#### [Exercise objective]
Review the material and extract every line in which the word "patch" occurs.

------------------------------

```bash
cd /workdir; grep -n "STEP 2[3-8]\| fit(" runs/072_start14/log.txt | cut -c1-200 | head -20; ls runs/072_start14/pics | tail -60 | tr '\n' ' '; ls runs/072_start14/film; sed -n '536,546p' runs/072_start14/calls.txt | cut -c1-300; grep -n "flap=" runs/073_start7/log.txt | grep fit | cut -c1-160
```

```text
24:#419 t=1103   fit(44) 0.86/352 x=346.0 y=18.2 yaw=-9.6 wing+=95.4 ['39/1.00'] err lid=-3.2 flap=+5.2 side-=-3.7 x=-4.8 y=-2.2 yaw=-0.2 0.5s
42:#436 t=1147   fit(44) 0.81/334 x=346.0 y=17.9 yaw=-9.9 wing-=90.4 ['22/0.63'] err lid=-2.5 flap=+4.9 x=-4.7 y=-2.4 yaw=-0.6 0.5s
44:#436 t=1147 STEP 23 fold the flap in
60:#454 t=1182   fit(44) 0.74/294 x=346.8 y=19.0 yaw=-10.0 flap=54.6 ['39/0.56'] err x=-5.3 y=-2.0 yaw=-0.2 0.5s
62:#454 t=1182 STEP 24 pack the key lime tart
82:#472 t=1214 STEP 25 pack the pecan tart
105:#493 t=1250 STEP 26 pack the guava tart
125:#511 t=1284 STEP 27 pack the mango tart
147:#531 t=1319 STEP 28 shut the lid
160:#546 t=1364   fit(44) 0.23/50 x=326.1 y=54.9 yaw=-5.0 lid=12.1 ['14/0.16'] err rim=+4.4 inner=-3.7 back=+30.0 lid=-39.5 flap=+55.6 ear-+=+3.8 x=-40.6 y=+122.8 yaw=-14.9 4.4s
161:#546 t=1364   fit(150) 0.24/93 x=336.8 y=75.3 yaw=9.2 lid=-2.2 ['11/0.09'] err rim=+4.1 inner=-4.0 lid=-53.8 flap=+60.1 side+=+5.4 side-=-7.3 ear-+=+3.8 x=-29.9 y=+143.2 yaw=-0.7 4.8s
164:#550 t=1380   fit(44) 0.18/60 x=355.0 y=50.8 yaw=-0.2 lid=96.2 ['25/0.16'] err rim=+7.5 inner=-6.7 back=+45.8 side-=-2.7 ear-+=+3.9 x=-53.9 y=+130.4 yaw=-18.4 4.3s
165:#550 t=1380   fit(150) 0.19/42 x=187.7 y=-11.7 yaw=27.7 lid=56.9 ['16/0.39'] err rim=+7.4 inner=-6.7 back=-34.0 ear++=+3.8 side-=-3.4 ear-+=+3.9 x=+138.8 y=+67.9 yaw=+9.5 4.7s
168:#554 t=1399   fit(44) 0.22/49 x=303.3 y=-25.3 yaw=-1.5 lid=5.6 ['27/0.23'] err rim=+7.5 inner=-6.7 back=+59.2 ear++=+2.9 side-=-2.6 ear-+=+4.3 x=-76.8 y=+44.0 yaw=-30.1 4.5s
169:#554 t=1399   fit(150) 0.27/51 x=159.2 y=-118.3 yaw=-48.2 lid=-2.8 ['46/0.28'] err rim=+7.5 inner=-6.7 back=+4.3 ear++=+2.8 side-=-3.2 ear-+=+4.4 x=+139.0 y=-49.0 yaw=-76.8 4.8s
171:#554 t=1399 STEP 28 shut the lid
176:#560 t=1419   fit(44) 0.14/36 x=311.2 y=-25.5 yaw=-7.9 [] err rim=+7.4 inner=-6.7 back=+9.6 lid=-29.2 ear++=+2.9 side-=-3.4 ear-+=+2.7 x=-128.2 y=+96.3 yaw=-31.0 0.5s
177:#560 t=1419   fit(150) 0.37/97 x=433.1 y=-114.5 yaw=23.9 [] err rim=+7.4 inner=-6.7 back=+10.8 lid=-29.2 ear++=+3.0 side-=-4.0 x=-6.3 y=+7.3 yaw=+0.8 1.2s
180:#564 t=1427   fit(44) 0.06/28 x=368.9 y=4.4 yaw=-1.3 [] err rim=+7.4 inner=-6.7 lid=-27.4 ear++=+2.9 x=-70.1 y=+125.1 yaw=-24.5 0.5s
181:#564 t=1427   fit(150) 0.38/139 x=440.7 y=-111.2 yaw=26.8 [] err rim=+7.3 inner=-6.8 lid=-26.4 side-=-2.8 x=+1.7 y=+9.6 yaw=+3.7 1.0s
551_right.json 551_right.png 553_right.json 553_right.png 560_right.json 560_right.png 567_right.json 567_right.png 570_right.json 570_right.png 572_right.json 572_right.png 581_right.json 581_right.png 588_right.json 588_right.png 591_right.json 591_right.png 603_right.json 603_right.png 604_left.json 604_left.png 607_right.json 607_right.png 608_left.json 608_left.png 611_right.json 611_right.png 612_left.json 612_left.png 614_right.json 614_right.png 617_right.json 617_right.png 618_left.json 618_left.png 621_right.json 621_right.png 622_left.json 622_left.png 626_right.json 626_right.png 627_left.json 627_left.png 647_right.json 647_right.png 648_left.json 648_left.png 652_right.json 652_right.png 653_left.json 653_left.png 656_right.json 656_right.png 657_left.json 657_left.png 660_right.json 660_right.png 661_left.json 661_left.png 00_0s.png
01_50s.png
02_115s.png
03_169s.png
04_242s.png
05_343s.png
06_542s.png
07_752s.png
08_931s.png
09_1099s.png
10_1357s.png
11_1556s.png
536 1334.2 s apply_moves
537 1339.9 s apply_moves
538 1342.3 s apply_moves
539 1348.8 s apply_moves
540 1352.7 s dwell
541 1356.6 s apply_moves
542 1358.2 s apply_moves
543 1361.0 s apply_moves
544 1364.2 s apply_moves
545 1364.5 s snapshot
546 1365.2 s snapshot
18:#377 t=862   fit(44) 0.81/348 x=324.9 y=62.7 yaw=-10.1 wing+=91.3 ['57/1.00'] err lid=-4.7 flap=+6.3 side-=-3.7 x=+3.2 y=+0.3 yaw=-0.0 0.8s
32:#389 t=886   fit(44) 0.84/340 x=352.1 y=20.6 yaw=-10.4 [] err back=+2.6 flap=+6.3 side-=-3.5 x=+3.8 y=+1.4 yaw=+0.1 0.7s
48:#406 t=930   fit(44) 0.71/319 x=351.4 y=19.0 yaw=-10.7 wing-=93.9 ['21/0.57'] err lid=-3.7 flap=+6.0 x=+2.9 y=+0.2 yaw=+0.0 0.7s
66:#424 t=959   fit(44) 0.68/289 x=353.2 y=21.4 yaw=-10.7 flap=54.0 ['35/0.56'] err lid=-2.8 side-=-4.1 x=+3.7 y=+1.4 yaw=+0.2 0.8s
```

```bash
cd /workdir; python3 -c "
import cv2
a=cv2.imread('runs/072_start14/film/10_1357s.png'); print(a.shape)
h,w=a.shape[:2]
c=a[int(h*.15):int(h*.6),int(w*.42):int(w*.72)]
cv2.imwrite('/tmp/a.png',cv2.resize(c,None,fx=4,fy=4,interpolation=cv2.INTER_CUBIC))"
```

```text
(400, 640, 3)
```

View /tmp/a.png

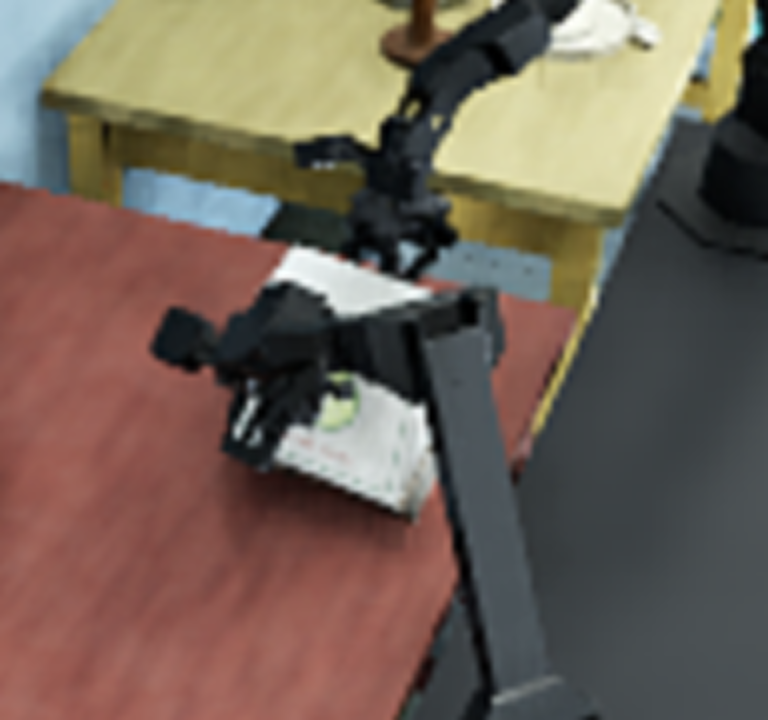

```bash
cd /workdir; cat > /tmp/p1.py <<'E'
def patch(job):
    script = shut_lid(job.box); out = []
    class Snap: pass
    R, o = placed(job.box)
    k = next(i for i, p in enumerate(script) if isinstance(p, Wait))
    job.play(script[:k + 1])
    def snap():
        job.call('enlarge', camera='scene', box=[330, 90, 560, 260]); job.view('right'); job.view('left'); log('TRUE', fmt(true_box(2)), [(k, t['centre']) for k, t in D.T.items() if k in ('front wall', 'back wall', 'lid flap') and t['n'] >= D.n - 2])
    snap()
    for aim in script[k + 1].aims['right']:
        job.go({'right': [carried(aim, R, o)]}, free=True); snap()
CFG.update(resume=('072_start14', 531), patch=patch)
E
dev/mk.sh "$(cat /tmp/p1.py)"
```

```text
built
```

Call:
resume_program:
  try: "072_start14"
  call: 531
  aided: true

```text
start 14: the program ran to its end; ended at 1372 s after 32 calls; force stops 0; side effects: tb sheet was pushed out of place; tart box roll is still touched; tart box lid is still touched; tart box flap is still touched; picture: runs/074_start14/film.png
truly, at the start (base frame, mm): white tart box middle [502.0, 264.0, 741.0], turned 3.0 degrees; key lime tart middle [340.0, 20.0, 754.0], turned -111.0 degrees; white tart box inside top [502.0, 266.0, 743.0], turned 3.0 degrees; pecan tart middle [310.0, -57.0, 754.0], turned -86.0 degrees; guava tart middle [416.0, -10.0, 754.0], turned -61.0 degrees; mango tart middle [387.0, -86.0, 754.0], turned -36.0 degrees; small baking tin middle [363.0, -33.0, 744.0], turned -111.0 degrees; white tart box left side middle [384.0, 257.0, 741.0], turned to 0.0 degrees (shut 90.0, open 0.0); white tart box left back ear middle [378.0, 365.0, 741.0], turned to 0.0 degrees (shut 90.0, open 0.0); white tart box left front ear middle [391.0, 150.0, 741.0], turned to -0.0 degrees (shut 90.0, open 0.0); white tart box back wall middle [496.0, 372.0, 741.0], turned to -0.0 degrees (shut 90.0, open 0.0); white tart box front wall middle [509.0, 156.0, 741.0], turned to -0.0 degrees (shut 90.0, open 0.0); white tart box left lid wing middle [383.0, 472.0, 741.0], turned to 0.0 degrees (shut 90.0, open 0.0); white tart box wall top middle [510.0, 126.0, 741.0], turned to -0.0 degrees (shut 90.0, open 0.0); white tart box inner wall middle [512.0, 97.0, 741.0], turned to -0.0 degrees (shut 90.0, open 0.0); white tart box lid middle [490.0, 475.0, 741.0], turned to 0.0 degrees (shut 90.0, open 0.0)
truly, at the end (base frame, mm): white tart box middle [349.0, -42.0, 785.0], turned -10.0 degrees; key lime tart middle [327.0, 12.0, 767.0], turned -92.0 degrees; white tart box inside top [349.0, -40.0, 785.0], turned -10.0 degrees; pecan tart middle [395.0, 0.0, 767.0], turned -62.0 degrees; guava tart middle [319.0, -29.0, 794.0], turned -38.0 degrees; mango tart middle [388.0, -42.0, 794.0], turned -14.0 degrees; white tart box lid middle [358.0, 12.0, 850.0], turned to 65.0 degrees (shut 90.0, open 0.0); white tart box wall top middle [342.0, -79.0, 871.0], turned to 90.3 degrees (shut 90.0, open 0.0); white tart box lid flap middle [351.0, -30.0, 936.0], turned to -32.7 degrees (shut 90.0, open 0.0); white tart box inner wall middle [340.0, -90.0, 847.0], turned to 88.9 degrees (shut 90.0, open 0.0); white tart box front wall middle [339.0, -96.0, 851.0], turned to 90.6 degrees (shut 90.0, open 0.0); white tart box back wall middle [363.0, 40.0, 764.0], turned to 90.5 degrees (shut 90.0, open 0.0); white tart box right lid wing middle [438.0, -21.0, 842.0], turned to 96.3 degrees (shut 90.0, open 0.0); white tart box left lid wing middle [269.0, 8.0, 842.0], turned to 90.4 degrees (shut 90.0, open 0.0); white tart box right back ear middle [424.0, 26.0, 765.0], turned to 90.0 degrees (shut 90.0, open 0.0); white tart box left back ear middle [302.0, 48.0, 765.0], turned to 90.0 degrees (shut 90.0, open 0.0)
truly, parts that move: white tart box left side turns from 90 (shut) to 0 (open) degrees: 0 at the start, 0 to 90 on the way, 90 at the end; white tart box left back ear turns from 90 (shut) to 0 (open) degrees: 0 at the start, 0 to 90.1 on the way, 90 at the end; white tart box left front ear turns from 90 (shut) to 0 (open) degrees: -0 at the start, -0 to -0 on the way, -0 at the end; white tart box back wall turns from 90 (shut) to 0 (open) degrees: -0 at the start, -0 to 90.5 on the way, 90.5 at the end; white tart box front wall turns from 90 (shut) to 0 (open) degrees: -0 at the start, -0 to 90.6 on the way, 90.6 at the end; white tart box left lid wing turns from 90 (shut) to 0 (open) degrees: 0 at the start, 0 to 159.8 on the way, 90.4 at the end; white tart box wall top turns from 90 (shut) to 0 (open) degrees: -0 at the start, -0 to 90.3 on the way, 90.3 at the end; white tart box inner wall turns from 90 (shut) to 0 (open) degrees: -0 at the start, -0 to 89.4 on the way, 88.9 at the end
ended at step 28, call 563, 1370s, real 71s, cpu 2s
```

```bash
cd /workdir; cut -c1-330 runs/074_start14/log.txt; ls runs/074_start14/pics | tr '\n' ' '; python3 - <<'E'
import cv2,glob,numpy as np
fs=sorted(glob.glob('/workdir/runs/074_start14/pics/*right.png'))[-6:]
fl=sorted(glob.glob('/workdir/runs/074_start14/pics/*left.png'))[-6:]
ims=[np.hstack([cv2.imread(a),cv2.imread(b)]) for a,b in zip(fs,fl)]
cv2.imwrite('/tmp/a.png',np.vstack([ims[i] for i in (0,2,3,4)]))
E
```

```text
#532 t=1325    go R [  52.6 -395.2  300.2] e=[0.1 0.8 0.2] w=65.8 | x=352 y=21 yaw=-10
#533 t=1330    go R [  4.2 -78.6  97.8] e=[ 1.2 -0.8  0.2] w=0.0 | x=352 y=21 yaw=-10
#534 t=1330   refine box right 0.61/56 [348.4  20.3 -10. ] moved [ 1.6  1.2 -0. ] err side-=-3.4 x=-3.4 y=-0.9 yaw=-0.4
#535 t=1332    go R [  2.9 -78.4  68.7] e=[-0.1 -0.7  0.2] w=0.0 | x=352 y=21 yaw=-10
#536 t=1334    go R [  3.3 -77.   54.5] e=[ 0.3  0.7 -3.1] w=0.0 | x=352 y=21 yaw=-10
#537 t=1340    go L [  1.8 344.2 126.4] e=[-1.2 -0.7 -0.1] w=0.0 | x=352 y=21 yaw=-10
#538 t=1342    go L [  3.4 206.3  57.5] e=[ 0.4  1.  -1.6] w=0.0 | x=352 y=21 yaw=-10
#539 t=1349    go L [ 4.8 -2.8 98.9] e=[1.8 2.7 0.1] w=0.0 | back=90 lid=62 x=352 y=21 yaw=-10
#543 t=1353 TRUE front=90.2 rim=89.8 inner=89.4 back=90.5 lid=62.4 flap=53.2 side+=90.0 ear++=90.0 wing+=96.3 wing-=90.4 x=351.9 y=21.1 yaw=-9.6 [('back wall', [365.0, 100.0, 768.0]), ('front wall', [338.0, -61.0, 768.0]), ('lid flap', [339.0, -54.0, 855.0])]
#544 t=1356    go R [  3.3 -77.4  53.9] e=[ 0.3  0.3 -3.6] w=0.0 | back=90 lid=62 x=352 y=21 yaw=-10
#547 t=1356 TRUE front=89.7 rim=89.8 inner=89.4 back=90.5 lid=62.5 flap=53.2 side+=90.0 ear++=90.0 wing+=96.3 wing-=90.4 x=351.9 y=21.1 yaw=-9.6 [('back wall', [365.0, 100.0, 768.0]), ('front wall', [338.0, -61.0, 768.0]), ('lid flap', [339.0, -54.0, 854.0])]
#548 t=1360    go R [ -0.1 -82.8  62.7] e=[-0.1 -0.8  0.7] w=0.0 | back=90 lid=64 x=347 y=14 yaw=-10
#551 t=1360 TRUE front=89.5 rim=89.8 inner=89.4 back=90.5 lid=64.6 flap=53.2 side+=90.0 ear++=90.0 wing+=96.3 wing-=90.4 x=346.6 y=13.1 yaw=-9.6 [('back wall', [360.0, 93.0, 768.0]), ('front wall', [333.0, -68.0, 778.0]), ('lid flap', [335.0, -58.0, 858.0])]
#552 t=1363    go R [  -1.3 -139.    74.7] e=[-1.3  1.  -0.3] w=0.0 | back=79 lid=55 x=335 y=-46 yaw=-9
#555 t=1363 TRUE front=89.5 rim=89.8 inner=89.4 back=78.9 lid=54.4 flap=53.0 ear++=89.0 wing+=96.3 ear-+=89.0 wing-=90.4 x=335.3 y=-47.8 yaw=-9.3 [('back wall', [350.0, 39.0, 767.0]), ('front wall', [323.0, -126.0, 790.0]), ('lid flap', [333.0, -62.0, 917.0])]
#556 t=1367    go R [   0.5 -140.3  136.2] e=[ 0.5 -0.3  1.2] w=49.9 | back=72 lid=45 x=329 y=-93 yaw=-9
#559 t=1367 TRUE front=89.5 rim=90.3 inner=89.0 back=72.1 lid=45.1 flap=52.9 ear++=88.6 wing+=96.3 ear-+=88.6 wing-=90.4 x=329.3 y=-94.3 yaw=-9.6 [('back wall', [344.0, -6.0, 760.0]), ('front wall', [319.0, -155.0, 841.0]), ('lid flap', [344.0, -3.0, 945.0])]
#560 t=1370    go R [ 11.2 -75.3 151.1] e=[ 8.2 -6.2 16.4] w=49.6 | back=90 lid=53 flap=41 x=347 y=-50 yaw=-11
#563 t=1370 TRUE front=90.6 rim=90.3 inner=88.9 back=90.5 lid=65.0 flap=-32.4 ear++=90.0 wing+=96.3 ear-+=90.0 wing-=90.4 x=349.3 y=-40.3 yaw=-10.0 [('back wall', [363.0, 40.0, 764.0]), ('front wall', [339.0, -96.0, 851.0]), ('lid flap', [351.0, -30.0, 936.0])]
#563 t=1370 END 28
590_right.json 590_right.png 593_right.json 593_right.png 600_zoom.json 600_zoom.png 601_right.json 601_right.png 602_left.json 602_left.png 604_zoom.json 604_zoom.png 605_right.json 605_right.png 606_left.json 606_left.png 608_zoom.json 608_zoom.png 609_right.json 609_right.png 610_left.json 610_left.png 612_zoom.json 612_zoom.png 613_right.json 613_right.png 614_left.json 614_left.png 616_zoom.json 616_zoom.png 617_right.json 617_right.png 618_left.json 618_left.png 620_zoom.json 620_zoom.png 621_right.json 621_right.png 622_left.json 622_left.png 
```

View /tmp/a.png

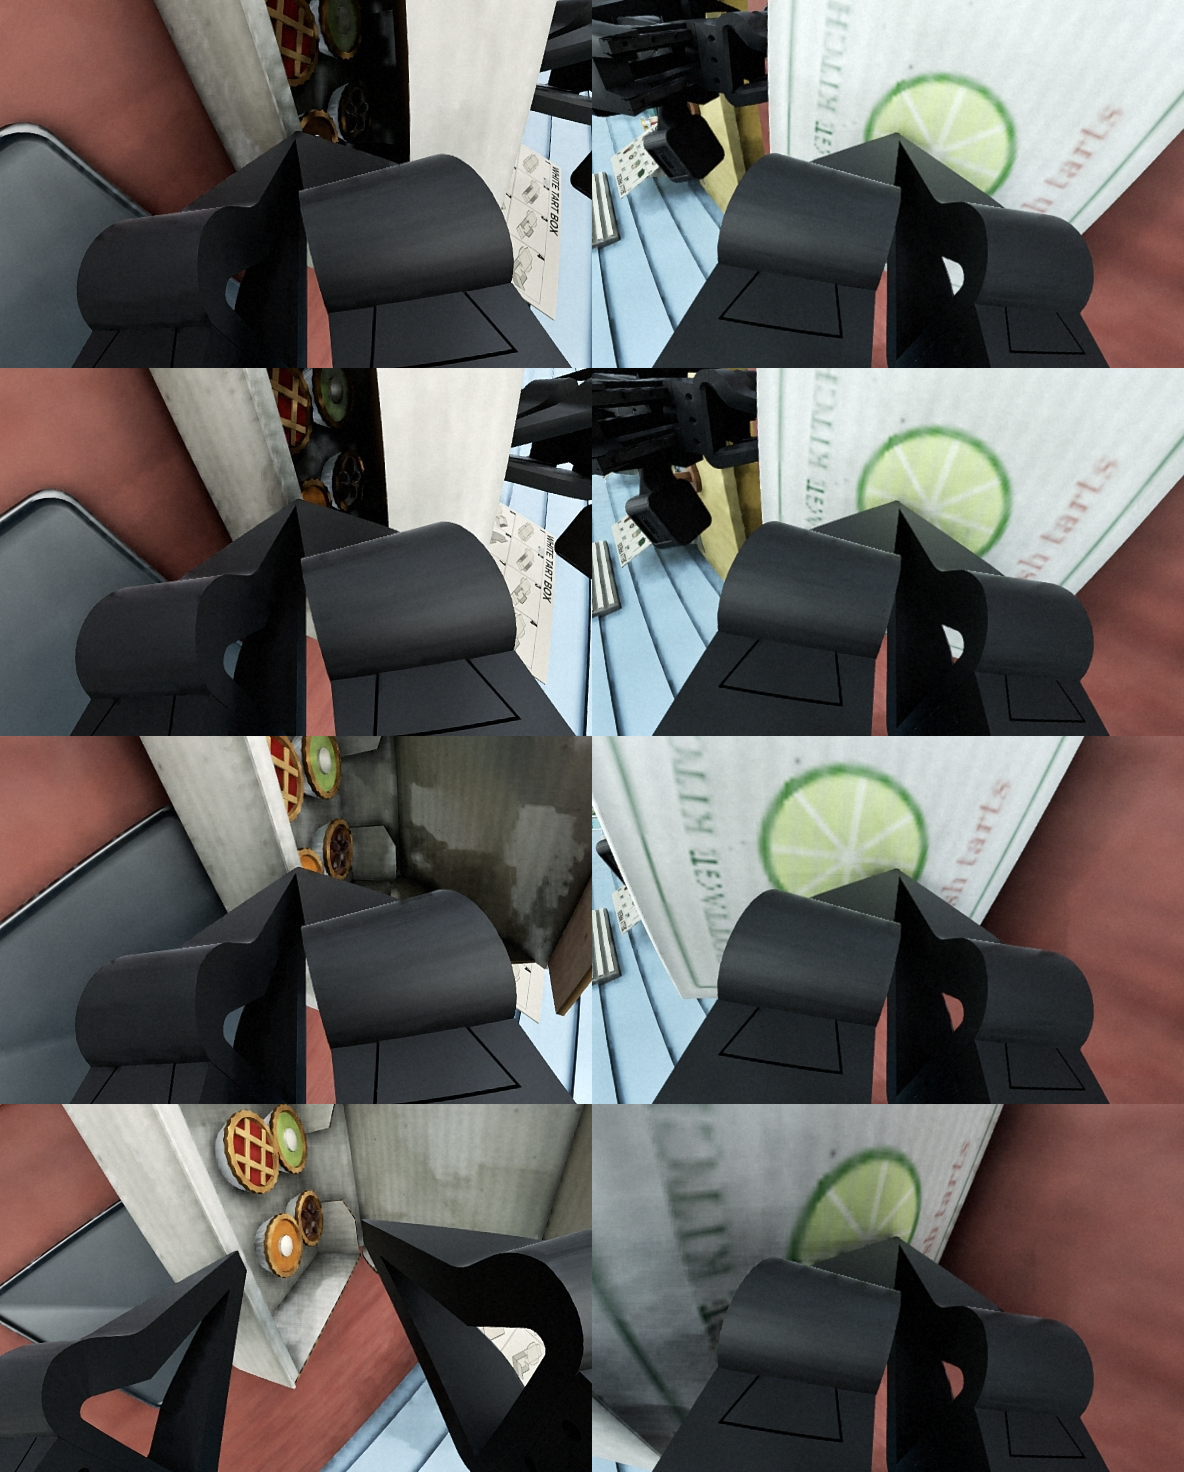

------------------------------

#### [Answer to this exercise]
def patch(job):
CFG.update(resume=('072_start14', 531), patch=patch)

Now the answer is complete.